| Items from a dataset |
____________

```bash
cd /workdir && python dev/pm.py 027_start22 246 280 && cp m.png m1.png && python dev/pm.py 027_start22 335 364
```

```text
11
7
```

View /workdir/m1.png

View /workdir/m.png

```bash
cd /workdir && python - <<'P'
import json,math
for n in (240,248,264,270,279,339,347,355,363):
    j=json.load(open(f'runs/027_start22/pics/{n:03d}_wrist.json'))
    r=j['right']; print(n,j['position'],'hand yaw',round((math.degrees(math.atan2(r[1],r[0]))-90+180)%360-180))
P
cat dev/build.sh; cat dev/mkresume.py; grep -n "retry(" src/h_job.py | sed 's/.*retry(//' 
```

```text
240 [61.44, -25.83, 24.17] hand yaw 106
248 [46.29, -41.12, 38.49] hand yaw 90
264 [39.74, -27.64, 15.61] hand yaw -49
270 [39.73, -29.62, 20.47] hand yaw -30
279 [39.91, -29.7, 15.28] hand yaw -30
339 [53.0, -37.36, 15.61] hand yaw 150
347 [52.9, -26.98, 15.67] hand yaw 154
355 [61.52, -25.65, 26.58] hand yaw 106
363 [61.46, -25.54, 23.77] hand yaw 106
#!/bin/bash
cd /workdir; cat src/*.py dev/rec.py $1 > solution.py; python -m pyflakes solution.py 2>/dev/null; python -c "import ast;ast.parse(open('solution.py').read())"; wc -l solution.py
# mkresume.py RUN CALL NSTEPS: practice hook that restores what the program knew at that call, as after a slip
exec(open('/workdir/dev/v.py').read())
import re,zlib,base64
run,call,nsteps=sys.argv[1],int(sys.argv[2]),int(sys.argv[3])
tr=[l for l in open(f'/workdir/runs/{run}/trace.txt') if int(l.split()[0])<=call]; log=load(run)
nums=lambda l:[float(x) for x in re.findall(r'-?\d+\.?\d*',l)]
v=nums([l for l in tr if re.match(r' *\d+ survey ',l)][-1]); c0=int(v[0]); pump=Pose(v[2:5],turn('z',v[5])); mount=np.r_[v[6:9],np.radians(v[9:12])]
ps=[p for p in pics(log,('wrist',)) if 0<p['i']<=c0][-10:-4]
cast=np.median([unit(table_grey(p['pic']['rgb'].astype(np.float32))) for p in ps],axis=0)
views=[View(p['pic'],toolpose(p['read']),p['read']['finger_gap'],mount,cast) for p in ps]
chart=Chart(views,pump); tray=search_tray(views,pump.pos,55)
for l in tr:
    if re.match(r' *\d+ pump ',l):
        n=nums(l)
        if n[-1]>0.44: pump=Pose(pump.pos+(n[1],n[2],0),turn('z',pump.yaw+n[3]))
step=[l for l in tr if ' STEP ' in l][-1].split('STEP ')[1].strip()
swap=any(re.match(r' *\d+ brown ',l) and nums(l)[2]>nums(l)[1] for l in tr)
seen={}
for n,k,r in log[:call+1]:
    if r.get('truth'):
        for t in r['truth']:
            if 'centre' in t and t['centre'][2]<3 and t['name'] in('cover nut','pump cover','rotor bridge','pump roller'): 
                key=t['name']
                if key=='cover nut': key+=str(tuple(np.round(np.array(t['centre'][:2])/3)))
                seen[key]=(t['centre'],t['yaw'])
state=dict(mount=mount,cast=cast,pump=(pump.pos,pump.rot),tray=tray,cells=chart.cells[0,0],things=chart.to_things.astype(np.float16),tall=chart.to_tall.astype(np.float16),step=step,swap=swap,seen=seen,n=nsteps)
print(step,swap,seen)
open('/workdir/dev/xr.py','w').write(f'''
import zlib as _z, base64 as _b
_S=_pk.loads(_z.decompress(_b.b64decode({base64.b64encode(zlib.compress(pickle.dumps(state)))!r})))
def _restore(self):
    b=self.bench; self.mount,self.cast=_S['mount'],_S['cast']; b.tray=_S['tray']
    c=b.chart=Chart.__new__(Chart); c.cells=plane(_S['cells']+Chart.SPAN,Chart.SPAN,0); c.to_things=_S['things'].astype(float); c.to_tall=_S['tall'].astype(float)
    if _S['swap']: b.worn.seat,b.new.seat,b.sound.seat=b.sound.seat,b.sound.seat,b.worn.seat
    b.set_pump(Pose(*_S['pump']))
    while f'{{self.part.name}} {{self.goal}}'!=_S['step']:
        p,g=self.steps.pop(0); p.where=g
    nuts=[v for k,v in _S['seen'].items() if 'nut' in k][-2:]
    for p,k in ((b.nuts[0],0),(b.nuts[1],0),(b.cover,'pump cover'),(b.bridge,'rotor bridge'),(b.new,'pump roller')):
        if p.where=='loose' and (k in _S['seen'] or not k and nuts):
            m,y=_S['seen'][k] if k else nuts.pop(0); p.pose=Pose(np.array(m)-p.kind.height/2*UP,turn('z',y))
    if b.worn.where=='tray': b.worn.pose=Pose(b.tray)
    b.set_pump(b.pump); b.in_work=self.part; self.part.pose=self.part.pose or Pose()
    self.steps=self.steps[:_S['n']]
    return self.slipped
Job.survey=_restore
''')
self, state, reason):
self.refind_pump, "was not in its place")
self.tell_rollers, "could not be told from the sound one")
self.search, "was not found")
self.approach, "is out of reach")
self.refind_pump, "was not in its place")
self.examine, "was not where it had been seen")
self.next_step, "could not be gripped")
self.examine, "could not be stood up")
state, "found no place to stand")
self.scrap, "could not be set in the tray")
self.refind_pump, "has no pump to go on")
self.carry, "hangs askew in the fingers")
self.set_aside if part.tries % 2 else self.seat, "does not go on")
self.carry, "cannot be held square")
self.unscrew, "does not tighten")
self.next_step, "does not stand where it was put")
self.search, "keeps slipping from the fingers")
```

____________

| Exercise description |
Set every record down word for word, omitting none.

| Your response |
```bash
cd /workdir && python dev/pm.py 027_start22 246 280 && cp m.png m1.png && python dev/pm.py 027_start22 335 364
```

```text
11
7
```

View /workdir/m1.png

View /workdir/m.png

```bash
cd /workdir && python - <<'P'
import json,math
for n in (240,248,264,270,279,339,347,355,363):
    j=json.load(open(f'runs/027_start22/pics/{n:03d}_wrist.json'))
    r=j['right']; print(n,j['position'],'hand yaw',round((math.degrees(math.atan2(r[1],r[0]))-90+180)%360-180))
P
cat dev/build.sh; cat dev/mkresume.py; grep -n "retry(" src/h_job.py | sed 's/.*retry(//' 
```

```text
240 [61.44, -25.83, 24.17] hand yaw 106
248 [46.29, -41.12, 38.49] hand yaw 90
264 [39.74, -27.64, 15.61] hand yaw -49
270 [39.73, -29.62, 20.47] hand yaw -30
279 [39.91, -29.7, 15.28] hand yaw -30
339 [53.0, -37.36, 15.61] hand yaw 150
347 [52.9, -26.98, 15.67] hand yaw 154
355 [61.52, -25.65, 26.58] hand yaw 106
363 [61.46, -25.54, 23.77] hand yaw 106
#!/bin/bash
cd /workdir; cat src/*.py dev/rec.py $1 > solution.py; python -m pyflakes solution.py 2>/dev/null; python -c "import ast;ast.parse(open('solution.py').read())"; wc -l solution.py
# mkresume.py RUN CALL NSTEPS: practice hook that restores what the program knew at that call, as after a slip
exec(open('/workdir/dev/v.py').read())
import re,zlib,base64
run,call,nsteps=sys.argv[1],int(sys.argv[2]),int(sys.argv[3])
tr=[l for l in open(f'/workdir/runs/{run}/trace.txt') if int(l.split()[0])<=call]; log=load(run)
nums=lambda l:[float(x) for x in re.findall(r'-?\d+\.?\d*',l)]
v=nums([l for l in tr if re.match(r' *\d+ survey ',l)][-1]); c0=int(v[0]); pump=Pose(v[2:5],turn('z',v[5])); mount=np.r_[v[6:9],np.radians(v[9:12])]
ps=[p for p in pics(log,('wrist',)) if 0<p['i']<=c0][-10:-4]
cast=np.median([unit(table_grey(p['pic']['rgb'].astype(np.float32))) for p in ps],axis=0)
views=[View(p['pic'],toolpose(p['read']),p['read']['finger_gap'],mount,cast) for p in ps]
chart=Chart(views,pump); tray=search_tray(views,pump.pos,55)
for l in tr:
    if re.match(r' *\d+ pump ',l):
        n=nums(l)
        if n[-1]>0.44: pump=Pose(pump.pos+(n[1],n[2],0),turn('z',pump.yaw+n[3]))
step=[l for l in tr if ' STEP ' in l][-1].split('STEP ')[1].strip()
swap=any(re.match(r' *\d+ brown ',l) and nums(l)[2]>nums(l)[1] for l in tr)
seen={}
for n,k,r in log[:call+1]:
    if r.get('truth'):
        for t in r['truth']:
            if 'centre' in t and t['centre'][2]<3 and t['name'] in('cover nut','pump cover','rotor bridge','pump roller'): 
                key=t['name']
                if key=='cover nut': key+=str(tuple(np.round(np.array(t['centre'][:2])/3)))
                seen[key]=(t['centre'],t['yaw'])
state=dict(mount=mount,cast=cast,pump=(pump.pos,pump.rot),tray=tray,cells=chart.cells[0,0],things=chart.to_things.astype(np.float16),tall=chart.to_tall.astype(np.float16),step=step,swap=swap,seen=seen,n=nsteps)
print(step,swap,seen)
open('/workdir/dev/xr.py','w').write(f'''
import zlib as _z, base64 as _b
_S=_pk.loads(_z.decompress(_b.b64decode({base64.b64encode(zlib.compress(pickle.dumps(state)))!r})))
def _restore(self):
    b=self.bench; self.mount,self.cast=_S['mount'],_S['cast']; b.tray=_S['tray']
    c=b.chart=Chart.__new__(Chart); c.cells=plane(_S['cells']+Chart.SPAN,Chart.SPAN,0); c.to_things=_S['things'].astype(float); c.to_tall=_S['tall'].astype(float)
    if _S['swap']: b.worn.seat,b.new.seat,b.sound.seat=b.sound.seat,b.sound.seat,b.worn.seat
    b.set_pump(Pose(*_S['pump']))
    while f'{{self.part.name}} {{self.goal}}'!=_S['step']:
        p,g=self.steps.pop(0); p.where=g
    nuts=[v for k,v in _S['seen'].items() if 'nut' in k][-2:]
    for p,k in ((b.nuts[0],0),(b.nuts[1],0),(b.cover,'pump cover'),(b.bridge,'rotor bridge'),(b.new,'pump roller')):
        if p.where=='loose' and (k in _S['seen'] or not k and nuts):
            m,y=_S['seen'][k] if k else nuts.pop(0); p.pose=Pose(np.array(m)-p.kind.height/2*UP,turn('z',y))
    if b.worn.where=='tray': b.worn.pose=Pose(b.tray)
    b.set_pump(b.pump); b.in_work=self.part; self.part.pose=self.part.pose or Pose()
    self.steps=self.steps[:_S['n']]
    return self.slipped
Job.survey=_restore
''')
self, state, reason):
self.refind_pump, "was not in its place")
self.tell_rollers, "could not be told from the sound one")
self.search, "was not found")
self.approach, "is out of reach")
self.refind_pump, "was not in its place")
self.examine, "was not where it had been seen")
self.next_step, "could not be gripped")
self.examine, "could not be stood up")
state, "found no place to stand")
self.scrap, "could not be set in the tray")
self.refind_pump, "has no pump to go on")
self.carry, "hangs askew in the fingers")
self.set_aside if part.tries % 2 else self.seat, "does not go on")
self.carry, "cannot be held square")
self.unscrew, "does not tighten")
self.next_step, "does not stand where it was put")
self.search, "keeps slipping from the fingers")
```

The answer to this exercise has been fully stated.